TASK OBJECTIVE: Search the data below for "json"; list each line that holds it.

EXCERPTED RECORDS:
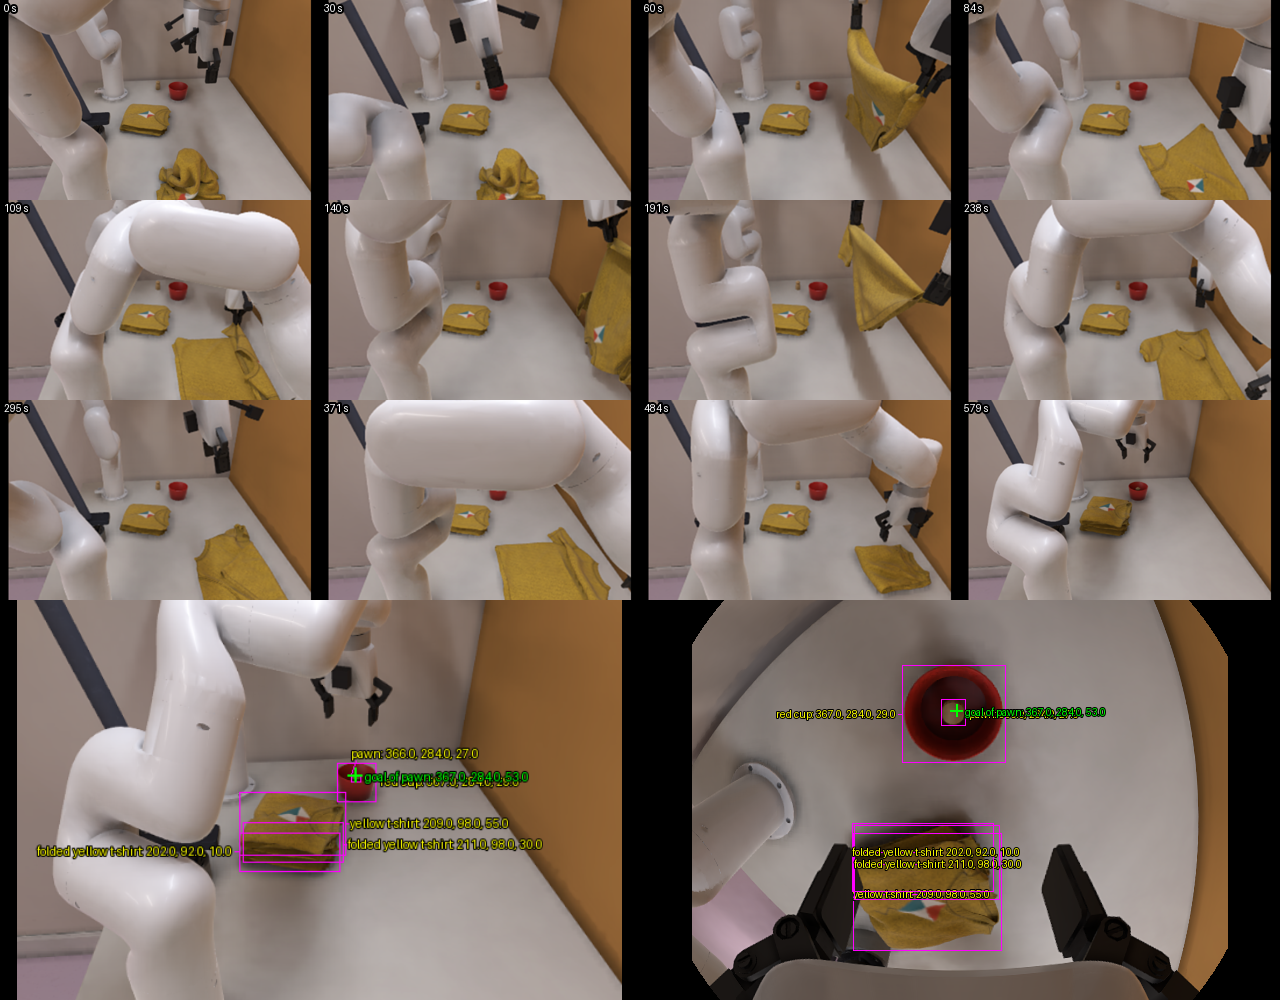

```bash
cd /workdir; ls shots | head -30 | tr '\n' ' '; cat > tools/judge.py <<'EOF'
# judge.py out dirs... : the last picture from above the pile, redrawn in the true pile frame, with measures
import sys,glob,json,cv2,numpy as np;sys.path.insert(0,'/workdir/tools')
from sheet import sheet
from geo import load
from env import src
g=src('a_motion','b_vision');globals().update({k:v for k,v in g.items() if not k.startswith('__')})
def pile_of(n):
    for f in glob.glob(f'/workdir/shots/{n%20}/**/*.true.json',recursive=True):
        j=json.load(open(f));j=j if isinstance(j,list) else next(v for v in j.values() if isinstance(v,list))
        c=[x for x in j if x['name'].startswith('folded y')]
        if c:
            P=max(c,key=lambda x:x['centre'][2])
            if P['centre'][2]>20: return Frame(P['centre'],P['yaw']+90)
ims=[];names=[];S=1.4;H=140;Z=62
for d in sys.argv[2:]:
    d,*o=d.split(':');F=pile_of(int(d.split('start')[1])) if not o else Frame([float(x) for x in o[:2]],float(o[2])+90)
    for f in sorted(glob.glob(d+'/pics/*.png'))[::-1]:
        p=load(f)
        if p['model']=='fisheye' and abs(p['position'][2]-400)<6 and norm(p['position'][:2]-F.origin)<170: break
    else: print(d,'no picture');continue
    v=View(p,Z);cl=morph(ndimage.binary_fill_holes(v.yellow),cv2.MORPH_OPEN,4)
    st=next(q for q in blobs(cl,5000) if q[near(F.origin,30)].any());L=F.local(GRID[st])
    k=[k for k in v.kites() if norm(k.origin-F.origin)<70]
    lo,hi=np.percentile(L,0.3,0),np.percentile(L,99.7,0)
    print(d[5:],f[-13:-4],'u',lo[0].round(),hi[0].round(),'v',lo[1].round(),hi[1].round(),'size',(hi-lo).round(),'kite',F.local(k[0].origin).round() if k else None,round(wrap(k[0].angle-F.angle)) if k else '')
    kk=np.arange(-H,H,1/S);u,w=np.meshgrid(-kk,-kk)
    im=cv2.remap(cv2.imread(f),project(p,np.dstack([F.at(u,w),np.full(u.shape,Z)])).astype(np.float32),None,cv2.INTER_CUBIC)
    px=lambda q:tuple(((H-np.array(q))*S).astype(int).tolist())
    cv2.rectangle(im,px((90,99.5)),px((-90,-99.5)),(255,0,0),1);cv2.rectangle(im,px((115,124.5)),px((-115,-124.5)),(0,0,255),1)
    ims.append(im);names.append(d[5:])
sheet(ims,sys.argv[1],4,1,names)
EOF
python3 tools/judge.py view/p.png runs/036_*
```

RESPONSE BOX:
import sys,glob,json,cv2,numpy as np;sys.path.insert(0,'/workdir/tools')
    for f in glob.glob(f'/workdir/shots/{n%20}/**/*.true.json',recursive=True):
        j=json.load(open(f));j=j if isinstance(j,list) else next(v for v in j.values() if isinstance(v,list))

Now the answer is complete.